By the time I was leaving school the most sophisticated device I owned was a crap Sony stereo system with buttons that kept falling off or getting jammed. At no point did anyone I know even ponder the fact that copying vinyl to cassette was technically illegal- it was just something you did when someone wanted to hear a new album, but couldn’t be bothered to purchase it.

Banks and Psions (1986–1994)

Leaving school was difficult for me. Despite the fact I hated every single moment of it, I left with good grades and decided to go to college to study Architecture. It was an experience very much like school in that I was still called fatty every day. Cycling the 12 mile round trip to college and back each day did not loosen any of the fat so the jibes continued. Fortunately, there was only one girl in our group at college and she was more masculine than the rest of us so I didn’t feel too bad. There were other girls at college, but they just didn’t look right if you know what I mean. It’s hard to explain what makes a girl attractive to a seventeen year old, but any female that talks to you is usually enough, and it helps a lot if she is blonde.

My next experience with technology was not really a technical instrument but a Tomos moped (small motorbike) that had a maximum speed of about 24 miles an hour and 2 automatic gears. It was a brand new machine, but you still had to mix the petrol and oil manually before you poured the solution into the mug sized petrol tank. I was really chuffed with the bike and being seventeen years old thought it was ultra cool, so much so that I purchased a leather jacket and motorcycle helmet with flames strewn across it in a way that gave a sense of speed- I’m sure you can imagine what I looked like on it.

It got me to college every day (except for a long steep hill at which point I had to step off and push it) and after about a year it was upgraded to a second-hand Honda 90 which scared the living daylights out of me.
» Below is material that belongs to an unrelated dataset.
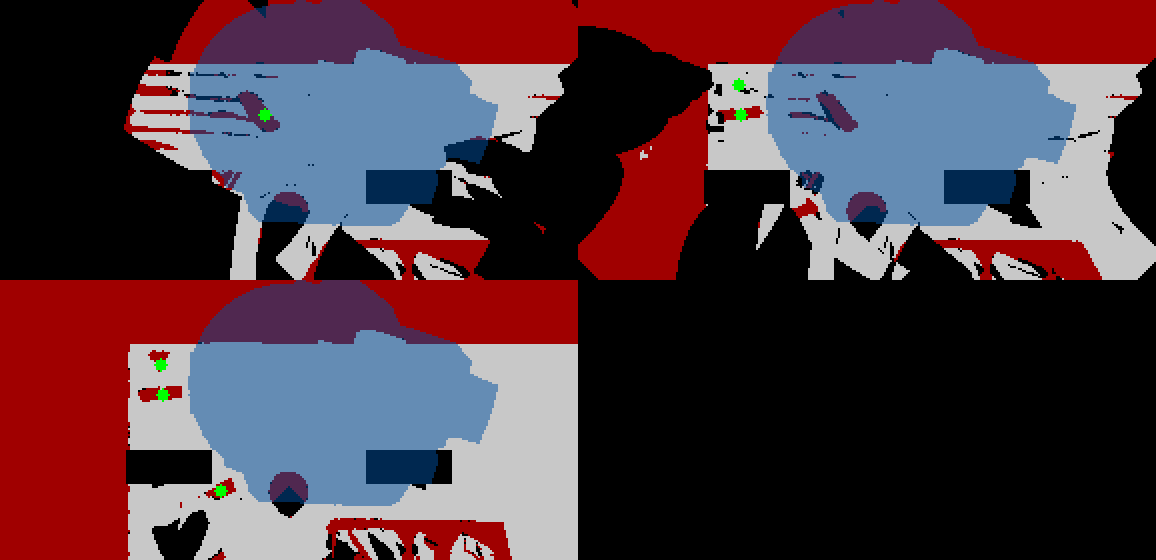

It seemed so fast after the Tomos, but I eventually got used to it and stupidly rode it to the insurance company to pay for my first year’s insurance. I had no idea that my back number plate was the wrong colour and that driving so close to the pavement would cause a passing police sergeant to stop his car and speak to me. After about two minutes of seeing through my lies I admitted that I had no insurance or MOT, or road tax. You see, I needed the insurance to get the road tax and the insurance company was only five hundred yards away but he didn’t care. He told me not to ride the bike home and to pick it up later. It got stolen.

I eventually got the bike back, but it had been burnt out and effectively destroyed. I paid the £50 to pick it up and to this day it is still in my parent’s back garden. I was later fined £160 and banned from taking to the road for 12 months. To be fair it was initially £100 but I said something like ‘oh for f*cks sake’ to the judge and they added an extra £60 to the fine (£15 a word, good work if you can get it). The mirror from that moped still comes in handy though- I have little hair left and when it grows it is a shiny grey colour and thus I shave it every week. The mirror is used to make sure I don’t miss any bits at the back thus avoiding the chemotherapy look.

I had given up with college and was feeling utterly sorry for myself and approached a work agency in the hope that a company needed a fat bloke. Fortunately Barclays Bank did and I started a week later. It was good work and I enjoyed meeting so many new people. Apologies if this is starting to sound like a CV.

After two weeks in the job, I had a very bad asthma attack and ended up in hospital for a month. I could barely walk upstairs and was not a happy bunny. I had fortnightly tests at the hospital to try to improve my situation and the only upside was that I lost lots of weight in the month. One night a friend offered me a cigarette and I stupidly took it. I didn’t even like it, but had another and another and took up the habit the next day.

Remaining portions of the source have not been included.